A Port Coquitlam man convicted of murdering his wife in 2014 has been denied an appeal in a case where the defendant claimed he was locked in a dissociative state of “automatism” at the time of the killing.

In their decision to uphold the second degree murder charge, the judges traced the months leading up to the killing, noting Irinel Ghiorghita had a strong motive to kill his wife, Andra Ghiorghita, and lacked any history of dissociative events.

According to court documents, the couple's relationship had started to fall apart when, two months earlier, Irinel Ghiorghita had discovered his wife had sexual relations with another man in their townhouse while he was away on a hunting trip.

Two weeks later, the couple sent their young son back to Romania to spend time with his paternal grandparents while the couple worked out their relationship. 

Irinel Ghiorghita, according to the court decision, remained suspicious, and within a week, he hacked his wife's email and cellphone, planting software to listen in on her conversations and GPS tracking to trace her movements. After finding sexual messages, secret vacation arrangements with her new partner, and a plan to gain full custody of their son, the Ghiorghitas' relationship troubles came to a head. 

“[Our son] will go to you over my dead body,” said Irinel Ghiorghita, to which Andra Ghiorghita replied, “No problem.”

The night before the murder, Andra Ghiorghita asked her husband to pick up some clothes and shoes for her upcoming vacation in Cuba. He testified that he did not remember much after that. 

Crucially, the appeal was doomed by a series of relatively complex tasks Irinel Ghiorghita completed in the lead-up to the murder, from downloading and setting up a Yahoo! Messenger application on his cellphone to emailing his mother in Romania, saying: “Keep [our son] there, do not send him back to Canada. Here, there is nothing more.”
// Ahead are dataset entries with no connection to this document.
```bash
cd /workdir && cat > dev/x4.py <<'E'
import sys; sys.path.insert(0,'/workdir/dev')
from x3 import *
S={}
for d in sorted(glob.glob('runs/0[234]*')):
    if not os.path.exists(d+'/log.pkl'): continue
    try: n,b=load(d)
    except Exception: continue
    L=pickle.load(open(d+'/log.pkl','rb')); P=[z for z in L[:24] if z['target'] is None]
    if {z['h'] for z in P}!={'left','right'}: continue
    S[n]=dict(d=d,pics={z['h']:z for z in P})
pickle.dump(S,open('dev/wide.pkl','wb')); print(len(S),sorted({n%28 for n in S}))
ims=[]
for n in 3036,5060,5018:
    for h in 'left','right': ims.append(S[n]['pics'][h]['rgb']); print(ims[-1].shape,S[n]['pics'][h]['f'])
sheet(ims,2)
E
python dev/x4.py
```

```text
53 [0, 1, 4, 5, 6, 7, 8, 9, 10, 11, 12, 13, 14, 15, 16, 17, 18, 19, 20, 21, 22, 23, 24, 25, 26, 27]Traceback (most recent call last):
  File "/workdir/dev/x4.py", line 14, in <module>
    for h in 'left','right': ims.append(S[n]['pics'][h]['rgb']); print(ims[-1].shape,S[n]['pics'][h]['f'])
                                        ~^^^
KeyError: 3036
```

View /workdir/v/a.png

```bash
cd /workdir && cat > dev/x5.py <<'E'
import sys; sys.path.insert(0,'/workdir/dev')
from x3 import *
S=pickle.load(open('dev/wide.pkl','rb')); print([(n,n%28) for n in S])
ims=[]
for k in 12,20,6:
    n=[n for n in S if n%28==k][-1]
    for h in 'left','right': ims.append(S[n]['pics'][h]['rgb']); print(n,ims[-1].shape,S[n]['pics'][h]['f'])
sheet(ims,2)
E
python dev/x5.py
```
According to the document, Irinel Ghiorghita said he remembers a black gun case but not the gun. He testified that he did not remember loading the gun’s magazine but, like his neighbours, did remember the sound of a shot and someone screaming. 

Around 6 a.m. on the day of the killing, Irinel Ghiorghita left the townhouse on foot, arriving at the Coquitlam RCMP detachment two hours later, where he confessed to the murder. When the police arrived at the Ghiorghita’s townhouse, they found a 9 mm semiautomatic handgun in the hallway and eight spent casings in the bedroom. Andra Ghiorghita was found dead.

The court denied the appeal, writing that the complex series of tasks Ghiorghita conducted before he shot his wife outweighed the defence’s argument that he acted in a dissociative state.